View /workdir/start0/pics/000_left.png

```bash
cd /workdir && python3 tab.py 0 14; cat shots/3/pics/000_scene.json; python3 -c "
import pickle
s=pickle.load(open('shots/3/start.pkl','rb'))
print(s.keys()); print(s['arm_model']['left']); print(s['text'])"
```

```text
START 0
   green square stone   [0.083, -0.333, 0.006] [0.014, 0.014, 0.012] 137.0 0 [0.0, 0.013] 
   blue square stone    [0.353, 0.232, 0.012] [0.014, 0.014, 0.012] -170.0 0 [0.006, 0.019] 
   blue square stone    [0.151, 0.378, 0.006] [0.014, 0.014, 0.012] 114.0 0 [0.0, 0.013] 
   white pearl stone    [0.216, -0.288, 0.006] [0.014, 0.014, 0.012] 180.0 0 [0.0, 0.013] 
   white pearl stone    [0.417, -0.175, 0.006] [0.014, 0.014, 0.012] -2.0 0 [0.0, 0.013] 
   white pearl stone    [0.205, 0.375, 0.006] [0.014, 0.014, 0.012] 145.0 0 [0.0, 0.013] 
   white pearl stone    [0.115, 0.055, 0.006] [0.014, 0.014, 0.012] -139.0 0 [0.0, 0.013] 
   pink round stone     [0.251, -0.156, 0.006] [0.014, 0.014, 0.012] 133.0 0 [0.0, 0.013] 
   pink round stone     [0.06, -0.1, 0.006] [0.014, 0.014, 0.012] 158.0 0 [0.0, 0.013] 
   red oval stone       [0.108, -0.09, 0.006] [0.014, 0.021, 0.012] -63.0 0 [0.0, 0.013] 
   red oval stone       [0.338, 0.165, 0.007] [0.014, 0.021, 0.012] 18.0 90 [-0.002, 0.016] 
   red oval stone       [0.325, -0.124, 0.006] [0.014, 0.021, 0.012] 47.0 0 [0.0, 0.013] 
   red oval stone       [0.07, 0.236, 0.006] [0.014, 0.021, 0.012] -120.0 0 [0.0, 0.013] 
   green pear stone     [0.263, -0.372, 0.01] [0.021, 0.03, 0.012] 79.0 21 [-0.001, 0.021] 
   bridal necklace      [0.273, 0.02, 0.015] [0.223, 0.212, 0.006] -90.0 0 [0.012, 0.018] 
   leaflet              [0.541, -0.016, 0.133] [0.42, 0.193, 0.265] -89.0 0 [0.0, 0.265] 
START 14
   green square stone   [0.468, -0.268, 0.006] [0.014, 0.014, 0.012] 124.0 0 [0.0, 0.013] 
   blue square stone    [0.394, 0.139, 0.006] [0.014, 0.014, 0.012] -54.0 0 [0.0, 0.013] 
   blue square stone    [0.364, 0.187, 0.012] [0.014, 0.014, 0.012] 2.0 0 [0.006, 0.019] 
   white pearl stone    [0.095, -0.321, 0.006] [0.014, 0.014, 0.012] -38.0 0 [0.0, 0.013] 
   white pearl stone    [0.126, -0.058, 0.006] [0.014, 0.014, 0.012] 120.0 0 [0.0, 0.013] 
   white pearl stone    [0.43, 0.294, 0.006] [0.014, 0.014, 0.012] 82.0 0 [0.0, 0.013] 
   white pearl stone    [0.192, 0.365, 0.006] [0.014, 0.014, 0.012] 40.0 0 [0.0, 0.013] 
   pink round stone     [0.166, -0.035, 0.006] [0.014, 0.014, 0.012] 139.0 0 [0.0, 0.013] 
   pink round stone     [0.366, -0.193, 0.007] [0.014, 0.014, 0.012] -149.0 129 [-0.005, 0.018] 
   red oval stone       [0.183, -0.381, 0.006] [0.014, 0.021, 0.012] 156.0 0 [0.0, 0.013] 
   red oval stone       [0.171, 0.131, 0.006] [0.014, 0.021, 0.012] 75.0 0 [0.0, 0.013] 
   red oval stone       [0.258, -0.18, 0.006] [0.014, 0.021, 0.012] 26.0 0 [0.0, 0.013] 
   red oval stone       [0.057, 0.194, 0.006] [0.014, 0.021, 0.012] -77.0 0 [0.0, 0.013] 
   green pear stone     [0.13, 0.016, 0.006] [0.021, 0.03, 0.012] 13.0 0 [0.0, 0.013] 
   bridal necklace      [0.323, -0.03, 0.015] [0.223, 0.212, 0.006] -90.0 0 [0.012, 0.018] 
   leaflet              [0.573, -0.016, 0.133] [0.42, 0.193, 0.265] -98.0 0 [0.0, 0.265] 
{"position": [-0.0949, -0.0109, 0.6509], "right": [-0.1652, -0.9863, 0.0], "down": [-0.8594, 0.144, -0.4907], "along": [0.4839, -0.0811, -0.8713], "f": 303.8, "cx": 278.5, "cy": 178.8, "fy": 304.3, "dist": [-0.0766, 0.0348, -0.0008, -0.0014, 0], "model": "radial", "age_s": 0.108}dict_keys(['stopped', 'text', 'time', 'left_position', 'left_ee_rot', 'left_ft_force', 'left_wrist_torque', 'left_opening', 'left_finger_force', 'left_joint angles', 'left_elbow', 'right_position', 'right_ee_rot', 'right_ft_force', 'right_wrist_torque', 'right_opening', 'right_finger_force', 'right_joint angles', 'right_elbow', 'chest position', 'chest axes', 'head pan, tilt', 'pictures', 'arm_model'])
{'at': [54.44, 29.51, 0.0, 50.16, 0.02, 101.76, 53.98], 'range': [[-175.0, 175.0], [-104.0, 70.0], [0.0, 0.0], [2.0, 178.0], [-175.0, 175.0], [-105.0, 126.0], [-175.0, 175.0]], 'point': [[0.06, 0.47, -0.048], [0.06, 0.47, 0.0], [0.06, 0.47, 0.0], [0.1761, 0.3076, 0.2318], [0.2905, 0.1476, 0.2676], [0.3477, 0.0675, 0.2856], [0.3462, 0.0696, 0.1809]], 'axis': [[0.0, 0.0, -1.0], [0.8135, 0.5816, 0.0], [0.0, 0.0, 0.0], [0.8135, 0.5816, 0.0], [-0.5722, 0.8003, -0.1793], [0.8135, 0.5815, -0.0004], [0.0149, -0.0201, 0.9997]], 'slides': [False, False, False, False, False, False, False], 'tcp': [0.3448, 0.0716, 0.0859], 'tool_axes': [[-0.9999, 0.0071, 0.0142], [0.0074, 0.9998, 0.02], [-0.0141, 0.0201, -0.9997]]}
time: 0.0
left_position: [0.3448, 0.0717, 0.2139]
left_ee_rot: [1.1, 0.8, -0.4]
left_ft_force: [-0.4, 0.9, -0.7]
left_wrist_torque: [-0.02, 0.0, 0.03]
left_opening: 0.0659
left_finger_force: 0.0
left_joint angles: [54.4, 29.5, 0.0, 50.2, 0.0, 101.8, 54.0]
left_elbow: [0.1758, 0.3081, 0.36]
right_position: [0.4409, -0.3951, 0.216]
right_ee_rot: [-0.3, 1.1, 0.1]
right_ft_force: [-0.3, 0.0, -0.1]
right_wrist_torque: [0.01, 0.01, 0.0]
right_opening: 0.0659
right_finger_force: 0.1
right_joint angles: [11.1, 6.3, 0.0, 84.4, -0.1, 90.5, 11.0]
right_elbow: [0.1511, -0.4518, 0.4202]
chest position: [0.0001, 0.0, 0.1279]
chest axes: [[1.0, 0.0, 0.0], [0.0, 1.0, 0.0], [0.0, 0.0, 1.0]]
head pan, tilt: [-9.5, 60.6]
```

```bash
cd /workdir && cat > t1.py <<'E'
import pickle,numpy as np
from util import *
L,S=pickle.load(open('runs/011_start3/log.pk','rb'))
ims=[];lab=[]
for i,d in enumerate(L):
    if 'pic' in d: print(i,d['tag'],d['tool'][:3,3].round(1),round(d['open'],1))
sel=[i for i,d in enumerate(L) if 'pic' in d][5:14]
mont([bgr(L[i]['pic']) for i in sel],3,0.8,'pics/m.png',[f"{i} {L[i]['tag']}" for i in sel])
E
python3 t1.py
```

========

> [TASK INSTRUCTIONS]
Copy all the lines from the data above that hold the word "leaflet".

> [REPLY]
   leaflet              [0.541, -0.016, 0.133] [0.42, 0.193, 0.265] -89.0 0 [0.0, 0.265] 
   leaflet              [0.573, -0.016, 0.133] [0.42, 0.193, 0.265] -98.0 0 [0.0, 0.265] 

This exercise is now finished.